Huirong Gou Jiazhang: Memory shortages have doubled, and supply will be difficult to fill and will continue in 2026

Gou Jiazhang, general manager of memory control IC manufacturer Huirong, said that the fundamental reason is the explosive growth in demand for artificial intelligence (AI) inference (AI Inference), which has further caused the recent large memory shortage. Different from past shortages, this round of shortage is not caused by a single factor or production reduction, but involves the simultaneous shortage of the three core storage and memory components of high-bandwidth memory (HBM), NAND Flash and hard disk drive (HDD), creating a strong "pull" demand. The situation is expected to continue in 2026, and it is currently difficult to predict in 2027. The key point of its turning point is when the repeated orders will begin to ferment.
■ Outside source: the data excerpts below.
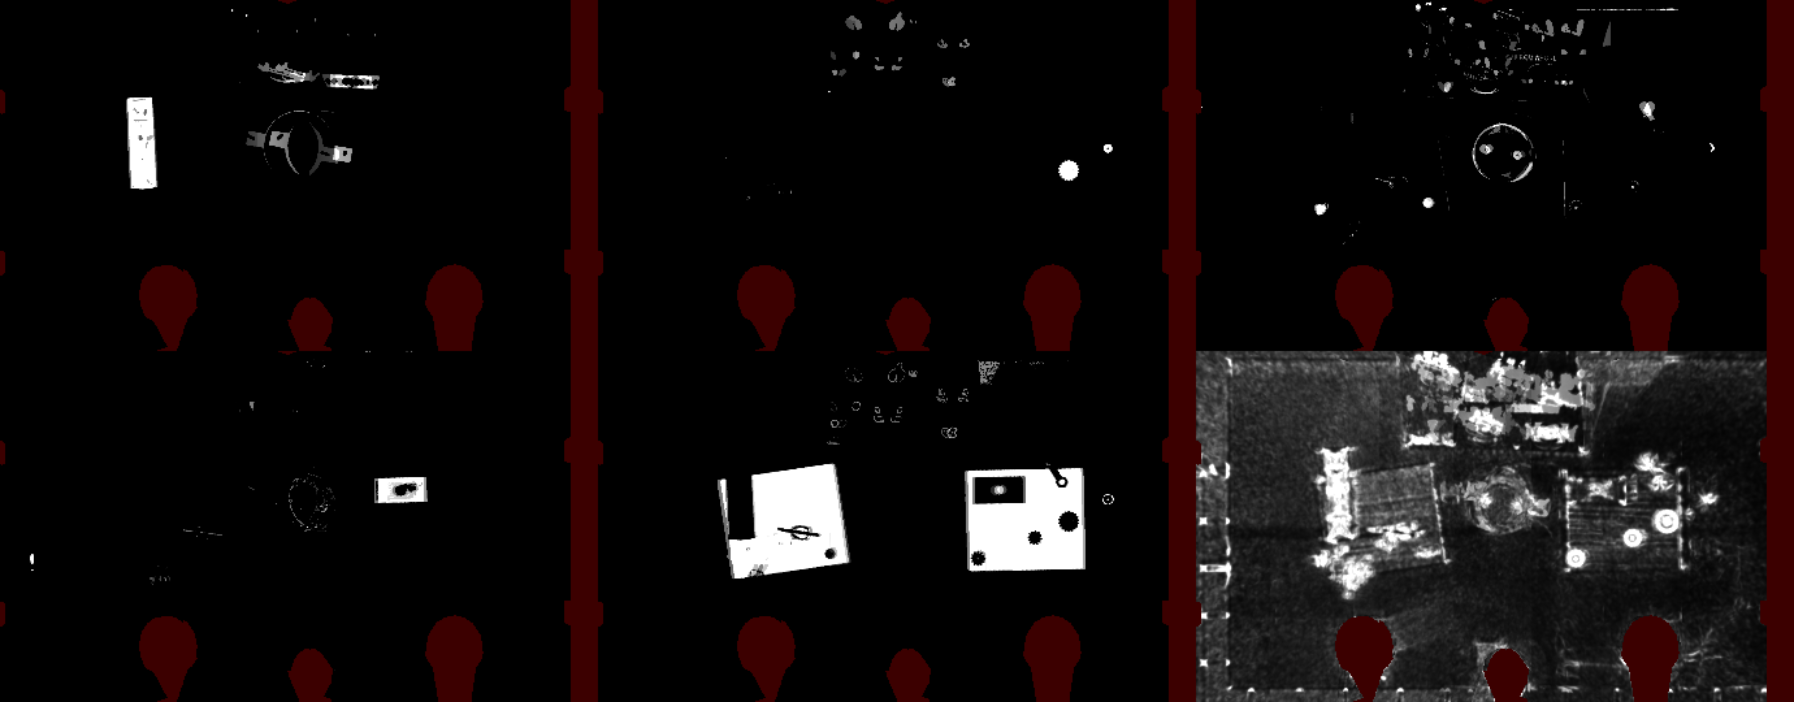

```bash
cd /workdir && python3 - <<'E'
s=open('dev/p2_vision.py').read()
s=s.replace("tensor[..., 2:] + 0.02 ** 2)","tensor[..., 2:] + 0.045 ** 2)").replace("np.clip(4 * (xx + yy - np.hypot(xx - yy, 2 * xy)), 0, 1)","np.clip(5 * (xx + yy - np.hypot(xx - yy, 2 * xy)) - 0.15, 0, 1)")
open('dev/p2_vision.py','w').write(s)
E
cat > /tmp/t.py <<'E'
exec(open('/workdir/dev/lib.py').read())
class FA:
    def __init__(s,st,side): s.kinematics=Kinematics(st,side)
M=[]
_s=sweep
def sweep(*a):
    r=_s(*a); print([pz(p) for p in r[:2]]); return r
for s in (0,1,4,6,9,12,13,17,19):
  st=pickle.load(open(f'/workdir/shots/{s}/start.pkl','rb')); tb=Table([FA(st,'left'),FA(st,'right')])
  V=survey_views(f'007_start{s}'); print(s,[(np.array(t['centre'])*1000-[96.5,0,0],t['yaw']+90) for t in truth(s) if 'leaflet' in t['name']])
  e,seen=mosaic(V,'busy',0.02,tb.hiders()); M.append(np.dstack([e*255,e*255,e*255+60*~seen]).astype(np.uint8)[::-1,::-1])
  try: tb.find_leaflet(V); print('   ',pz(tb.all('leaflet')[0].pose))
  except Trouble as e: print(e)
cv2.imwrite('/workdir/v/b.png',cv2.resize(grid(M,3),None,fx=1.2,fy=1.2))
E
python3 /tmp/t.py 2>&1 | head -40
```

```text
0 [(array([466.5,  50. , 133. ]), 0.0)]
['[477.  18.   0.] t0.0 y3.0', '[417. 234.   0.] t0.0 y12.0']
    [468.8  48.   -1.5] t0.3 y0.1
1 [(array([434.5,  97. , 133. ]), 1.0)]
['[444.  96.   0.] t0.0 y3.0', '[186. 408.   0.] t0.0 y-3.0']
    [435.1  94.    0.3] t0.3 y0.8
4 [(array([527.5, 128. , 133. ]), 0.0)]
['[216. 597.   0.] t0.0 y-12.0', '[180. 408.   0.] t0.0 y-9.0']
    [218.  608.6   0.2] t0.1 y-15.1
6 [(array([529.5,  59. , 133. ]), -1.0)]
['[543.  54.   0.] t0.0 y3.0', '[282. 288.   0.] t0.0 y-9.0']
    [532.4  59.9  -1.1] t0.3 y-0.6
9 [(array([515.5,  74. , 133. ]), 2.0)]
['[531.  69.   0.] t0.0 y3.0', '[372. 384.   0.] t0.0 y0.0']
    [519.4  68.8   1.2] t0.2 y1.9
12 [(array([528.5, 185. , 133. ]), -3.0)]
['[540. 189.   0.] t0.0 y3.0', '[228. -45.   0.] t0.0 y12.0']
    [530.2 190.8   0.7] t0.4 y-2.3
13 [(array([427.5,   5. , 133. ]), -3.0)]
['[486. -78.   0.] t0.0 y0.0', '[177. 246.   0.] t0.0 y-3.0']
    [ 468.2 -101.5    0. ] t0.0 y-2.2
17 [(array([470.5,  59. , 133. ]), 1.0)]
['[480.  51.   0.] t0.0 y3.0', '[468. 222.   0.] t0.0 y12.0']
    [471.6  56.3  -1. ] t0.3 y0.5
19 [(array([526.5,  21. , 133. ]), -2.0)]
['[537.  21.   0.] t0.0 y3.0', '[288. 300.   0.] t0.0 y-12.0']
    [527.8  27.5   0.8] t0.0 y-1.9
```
When Gou Jiazhang met with the media at Huirong Family Day, he pointed out that capital expenditure (CAPEX) in the AI field is undergoing a key change. Although AI training is still growing, it is expected that by 2026, capital expenditures for AI inference will significantly exceed training. AI inference has extremely large storage requirements, including strong requirements for HDDs, high-capacity SSDs, and HBMs. The inference process requires accurate and sufficient "affected data", which extends the data demand from cloud hyperscale operators to enterprise premises, prompting enterprises to increase local storage capacity to protect confidential data. At present, the market gap is no longer 70% to 80% of the original expectation, but the gap between demand and output has doubled.

Gou Jiazhang said that the demand for HBM has reached an extremely high level. In addition to NVIDIA, the demand for their own GPUs and accelerators from major manufacturers including AMD, Broadcom, Microsoft, Google, Meta, Amazon, etc. has also increased simultaneously. Even the demand for HBM in the Chinese market is also increasing. Under this situation, major DRAM manufacturers are shifting capital expenditures to DDR5 and HBM production, causing overall production capacity to be tight. There are severe structural limitations to HBM production, among which to achieve the same density as DDR5 requires three times the wafer throughput. At the same time, DDR5 itself is also facing price increases and shortages.

In addition, adding production capacity for advanced DDR technologies such as DDR5 is expensive and time-consuming. For example, to increase DDR capacity by ten thousand wafers per month using 1b or 1c technology, the required advanced technology capital expenditures would be approximately $10 billion. Due to the long delivery time of advanced equipment and complex manufacturing processes, production capacity cannot be increased rapidly.

As for the demand for high-capacity solid-state drives (SSDs), it mainly comes from the demand for writing data (W-data) driven by the development of AI, and it has begun to shift towards SSDs. In the future, the SSDs needed by the market must rely on QLC technology. However, despite strong SSD demand, the current global NAND Flash annual production capacity is still not enough to replace existing W-data's HDD capacity. Therefore, SSDs will not be able to completely replace HDDs within the next decade.

In addition, consumer NAND demand has also increased significantly due to upgrades in mobile phone specifications. Forecasts indicate that with the removal of the 128GB capacity option from Apple’s iPhone 17 Pro Max, it is estimated that the bit growth rate on mobile phones may increase by approximately 35% in 2026. Faced with this strong demand, major NAND manufacturers (such as Micron) have adopted a weekly or biweekly quotation strategy, and prices have continued to rise. However, due to market concerns that too fast demand intensity may lead to "duplicate orders", NAND factories are still extremely cautious in expanding production capacity.

Gou Jiazhang emphasized that 95% of the world's data storage still relies on HDD. After the HDD industry experienced inventory damage after the epidemic two years ago, the business model has shifted to "production to order" and requires customers to sign multi-year contracts and committed purchase orders (PO). Current lead times for high-capacity HDDs are a year or more. HDD makers are restrained on capacity expansion, planning to increase capital spending by only about 5% annually, relying more on technology improvements to increase disk density rather than increasing unit output.

Another factor leading to shortage panic is the Chinese market. China's demand for high-capacity enterprise-level HDDs has not been high in the past, but recently there has been a sudden demand for 64TB or even 128TB. The reason may be that it failed to obtain enough HDD allocations. This creates a vicious cycle. Overall, the HDD supply chain is highly concentrated, with only two or three key component suppliers. They have not expanded production due to past lessons, resulting in structural constraints on the supply of Nearline HDD. The current revenue growth of HDD manufacturers is mainly due to price increases, rather than a significant increase in unit sales.

Gou Jiazhang further pointed out that under the current "panic shortage", the focus of bargaining has shifted from "price" to "supply capacity." Major DRAM and NAND manufacturers face daunting challenges and must balance resource allocation between the lucrative demand for data centers and other industrial chains such as mobile phones and automobiles. Otherwise, the entire industry chain may collapse. Therefore, this shortage is the result of the overlap between structural and basic constraints and unprecedented strong demand. It tests the wisdom and corporate responsibility of major manufacturers to cope with this rapid and strong market change.